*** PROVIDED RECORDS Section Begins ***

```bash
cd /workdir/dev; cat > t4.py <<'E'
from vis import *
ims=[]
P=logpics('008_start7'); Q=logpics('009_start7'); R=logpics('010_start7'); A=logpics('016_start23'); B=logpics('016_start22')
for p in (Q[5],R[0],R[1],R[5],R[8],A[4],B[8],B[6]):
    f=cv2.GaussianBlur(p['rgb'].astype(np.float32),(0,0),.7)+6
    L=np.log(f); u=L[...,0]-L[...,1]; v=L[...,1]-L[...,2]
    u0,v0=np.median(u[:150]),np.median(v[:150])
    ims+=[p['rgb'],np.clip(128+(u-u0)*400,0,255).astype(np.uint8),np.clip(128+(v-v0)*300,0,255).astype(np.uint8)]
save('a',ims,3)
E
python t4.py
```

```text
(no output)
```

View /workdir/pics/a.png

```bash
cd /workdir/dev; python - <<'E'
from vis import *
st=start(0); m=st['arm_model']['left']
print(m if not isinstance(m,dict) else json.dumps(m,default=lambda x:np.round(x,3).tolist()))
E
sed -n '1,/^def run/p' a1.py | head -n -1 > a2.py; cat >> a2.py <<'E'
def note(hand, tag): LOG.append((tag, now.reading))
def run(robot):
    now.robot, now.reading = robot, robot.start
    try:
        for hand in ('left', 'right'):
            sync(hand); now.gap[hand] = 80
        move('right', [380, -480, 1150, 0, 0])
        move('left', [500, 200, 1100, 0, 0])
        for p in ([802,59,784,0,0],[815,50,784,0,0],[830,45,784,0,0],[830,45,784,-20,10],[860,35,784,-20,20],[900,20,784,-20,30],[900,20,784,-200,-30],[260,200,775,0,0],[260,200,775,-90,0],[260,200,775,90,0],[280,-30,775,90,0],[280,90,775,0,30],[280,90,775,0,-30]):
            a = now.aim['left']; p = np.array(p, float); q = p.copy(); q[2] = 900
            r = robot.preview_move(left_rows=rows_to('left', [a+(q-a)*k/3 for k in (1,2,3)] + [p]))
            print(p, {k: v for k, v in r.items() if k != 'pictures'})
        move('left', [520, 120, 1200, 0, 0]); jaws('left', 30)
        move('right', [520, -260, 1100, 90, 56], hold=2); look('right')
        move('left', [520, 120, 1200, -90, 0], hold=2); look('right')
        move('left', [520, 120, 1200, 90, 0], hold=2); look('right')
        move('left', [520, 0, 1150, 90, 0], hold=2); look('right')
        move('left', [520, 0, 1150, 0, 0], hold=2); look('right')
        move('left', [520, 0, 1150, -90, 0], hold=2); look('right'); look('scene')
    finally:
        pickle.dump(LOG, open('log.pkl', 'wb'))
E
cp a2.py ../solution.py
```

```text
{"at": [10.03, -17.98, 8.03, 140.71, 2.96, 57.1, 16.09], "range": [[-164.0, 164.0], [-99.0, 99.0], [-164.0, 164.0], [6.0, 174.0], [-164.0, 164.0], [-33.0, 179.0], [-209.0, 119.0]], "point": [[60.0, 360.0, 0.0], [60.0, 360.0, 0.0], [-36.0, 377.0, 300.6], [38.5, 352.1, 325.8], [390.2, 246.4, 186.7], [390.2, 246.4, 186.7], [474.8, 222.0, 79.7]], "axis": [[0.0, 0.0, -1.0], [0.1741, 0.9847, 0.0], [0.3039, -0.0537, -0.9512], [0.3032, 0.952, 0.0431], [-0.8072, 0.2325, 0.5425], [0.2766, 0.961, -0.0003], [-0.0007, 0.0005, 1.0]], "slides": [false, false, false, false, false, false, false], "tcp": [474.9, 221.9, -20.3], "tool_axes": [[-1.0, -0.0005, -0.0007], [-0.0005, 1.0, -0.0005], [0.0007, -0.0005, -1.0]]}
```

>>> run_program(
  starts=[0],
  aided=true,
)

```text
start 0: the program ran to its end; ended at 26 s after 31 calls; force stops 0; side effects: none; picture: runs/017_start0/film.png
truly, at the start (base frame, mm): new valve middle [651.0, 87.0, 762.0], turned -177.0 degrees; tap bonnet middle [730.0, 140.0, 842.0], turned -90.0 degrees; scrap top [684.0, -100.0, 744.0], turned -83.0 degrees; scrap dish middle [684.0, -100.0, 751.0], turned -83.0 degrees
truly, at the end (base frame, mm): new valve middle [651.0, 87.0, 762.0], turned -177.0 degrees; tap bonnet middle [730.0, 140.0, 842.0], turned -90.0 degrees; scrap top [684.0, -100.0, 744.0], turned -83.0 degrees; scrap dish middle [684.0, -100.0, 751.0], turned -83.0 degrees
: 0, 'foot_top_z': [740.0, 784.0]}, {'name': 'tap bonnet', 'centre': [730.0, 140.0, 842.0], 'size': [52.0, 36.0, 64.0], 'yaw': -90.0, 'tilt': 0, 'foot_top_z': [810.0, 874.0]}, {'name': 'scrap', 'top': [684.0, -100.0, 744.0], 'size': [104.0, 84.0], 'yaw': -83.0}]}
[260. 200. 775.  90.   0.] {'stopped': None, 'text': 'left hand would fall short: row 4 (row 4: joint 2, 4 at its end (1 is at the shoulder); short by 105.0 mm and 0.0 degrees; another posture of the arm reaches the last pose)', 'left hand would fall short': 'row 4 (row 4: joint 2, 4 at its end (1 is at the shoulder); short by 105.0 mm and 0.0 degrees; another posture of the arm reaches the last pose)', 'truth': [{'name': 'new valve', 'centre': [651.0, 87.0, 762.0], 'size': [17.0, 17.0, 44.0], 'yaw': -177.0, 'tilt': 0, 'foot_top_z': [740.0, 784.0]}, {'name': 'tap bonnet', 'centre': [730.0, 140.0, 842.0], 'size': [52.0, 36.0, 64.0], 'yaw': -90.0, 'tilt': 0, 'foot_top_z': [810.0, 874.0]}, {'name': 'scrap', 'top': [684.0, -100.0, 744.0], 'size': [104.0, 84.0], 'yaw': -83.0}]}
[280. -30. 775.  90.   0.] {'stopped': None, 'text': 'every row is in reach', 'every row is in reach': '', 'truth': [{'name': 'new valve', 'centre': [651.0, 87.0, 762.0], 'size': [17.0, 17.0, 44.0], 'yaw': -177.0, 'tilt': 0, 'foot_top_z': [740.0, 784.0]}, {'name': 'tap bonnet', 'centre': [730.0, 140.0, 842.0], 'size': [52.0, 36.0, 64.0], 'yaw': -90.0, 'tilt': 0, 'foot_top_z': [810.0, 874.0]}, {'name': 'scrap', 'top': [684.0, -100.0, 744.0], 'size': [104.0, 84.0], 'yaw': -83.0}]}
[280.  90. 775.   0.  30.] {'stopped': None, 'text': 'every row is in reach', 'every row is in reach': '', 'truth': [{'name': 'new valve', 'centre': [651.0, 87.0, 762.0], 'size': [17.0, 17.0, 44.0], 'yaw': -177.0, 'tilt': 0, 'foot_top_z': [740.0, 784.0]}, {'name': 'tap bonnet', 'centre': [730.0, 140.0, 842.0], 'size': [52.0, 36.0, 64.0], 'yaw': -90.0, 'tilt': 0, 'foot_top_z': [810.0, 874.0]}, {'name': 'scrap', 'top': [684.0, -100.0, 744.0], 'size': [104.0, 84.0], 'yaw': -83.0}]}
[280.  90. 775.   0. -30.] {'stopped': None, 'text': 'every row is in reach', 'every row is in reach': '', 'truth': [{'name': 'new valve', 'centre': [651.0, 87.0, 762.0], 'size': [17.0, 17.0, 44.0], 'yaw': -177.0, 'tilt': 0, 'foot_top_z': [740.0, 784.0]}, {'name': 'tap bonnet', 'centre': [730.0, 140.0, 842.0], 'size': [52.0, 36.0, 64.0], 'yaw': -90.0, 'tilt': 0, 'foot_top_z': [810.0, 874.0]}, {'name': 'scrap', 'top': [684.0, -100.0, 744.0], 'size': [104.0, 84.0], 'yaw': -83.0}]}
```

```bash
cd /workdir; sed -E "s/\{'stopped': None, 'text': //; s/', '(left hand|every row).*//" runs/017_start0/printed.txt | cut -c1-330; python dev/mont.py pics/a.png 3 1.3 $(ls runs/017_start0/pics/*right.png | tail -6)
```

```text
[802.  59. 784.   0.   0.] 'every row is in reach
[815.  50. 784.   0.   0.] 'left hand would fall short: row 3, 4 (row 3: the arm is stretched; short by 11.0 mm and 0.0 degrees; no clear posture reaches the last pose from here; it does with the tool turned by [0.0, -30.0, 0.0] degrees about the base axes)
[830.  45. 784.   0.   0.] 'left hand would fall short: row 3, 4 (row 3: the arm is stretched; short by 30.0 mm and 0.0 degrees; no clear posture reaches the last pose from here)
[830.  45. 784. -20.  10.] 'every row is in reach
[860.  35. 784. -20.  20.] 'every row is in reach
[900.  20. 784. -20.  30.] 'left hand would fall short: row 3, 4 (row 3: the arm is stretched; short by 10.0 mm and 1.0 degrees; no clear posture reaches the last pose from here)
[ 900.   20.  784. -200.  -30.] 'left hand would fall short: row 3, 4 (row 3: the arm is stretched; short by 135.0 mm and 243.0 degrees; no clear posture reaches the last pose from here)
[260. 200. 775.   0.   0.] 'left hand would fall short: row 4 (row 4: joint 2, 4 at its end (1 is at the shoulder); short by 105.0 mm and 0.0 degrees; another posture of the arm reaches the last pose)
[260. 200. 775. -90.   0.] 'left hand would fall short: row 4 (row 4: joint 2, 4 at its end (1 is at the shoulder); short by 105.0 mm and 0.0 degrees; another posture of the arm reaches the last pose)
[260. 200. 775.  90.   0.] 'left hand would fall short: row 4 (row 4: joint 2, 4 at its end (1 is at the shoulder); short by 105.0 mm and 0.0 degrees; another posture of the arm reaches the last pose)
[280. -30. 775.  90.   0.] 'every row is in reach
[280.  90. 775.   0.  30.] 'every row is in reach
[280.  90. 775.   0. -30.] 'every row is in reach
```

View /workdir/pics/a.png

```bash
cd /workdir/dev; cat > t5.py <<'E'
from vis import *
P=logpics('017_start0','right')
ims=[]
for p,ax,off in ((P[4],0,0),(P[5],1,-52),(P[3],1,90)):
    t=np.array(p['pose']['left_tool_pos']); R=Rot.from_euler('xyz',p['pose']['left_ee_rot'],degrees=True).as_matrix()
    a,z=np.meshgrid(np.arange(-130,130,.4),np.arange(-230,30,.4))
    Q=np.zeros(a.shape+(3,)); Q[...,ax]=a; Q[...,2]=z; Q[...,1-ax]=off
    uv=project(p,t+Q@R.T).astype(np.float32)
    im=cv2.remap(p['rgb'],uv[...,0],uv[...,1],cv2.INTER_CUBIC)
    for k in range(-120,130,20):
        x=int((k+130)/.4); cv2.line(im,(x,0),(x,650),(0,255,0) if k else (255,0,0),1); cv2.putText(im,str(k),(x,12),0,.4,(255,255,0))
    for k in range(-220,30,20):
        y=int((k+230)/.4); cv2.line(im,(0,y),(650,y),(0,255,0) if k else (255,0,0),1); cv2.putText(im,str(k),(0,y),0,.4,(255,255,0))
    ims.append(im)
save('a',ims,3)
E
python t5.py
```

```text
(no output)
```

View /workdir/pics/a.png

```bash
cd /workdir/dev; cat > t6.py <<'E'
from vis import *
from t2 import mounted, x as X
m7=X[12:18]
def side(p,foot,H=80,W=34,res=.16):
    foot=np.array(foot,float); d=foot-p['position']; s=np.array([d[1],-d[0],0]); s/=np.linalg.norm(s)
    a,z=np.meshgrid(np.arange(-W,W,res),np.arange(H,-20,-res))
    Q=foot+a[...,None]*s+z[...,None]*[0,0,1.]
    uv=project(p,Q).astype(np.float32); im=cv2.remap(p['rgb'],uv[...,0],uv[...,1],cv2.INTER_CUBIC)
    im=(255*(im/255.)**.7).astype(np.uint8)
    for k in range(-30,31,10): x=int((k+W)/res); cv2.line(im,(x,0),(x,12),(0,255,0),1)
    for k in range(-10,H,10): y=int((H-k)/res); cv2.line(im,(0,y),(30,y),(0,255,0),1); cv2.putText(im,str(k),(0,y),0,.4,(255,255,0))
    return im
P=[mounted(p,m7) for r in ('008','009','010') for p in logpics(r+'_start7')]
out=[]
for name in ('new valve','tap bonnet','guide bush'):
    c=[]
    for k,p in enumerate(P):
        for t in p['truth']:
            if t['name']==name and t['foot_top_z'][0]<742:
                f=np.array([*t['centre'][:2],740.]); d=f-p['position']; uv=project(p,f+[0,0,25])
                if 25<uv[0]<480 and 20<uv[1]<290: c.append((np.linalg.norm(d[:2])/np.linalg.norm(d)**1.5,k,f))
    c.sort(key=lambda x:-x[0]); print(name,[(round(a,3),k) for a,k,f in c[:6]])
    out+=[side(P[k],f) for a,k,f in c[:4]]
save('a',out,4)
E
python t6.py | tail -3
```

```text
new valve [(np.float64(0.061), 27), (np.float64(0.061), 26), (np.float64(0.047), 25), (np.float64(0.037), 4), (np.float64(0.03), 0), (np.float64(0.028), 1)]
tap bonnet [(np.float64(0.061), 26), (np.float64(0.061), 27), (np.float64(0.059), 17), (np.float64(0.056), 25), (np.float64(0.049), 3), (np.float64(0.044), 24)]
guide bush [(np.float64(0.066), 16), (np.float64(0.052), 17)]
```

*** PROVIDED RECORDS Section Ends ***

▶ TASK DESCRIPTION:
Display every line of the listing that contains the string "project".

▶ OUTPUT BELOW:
    uv=project(p,t+Q@R.T).astype(np.float32)
    uv=project(p,Q).astype(np.float32); im=cv2.remap(p['rgb'],uv[...,0],uv[...,1],cv2.INTER_CUBIC)
                f=np.array([*t['centre'][:2],740.]); d=f-p['position']; uv=project(p,f+[0,0,25])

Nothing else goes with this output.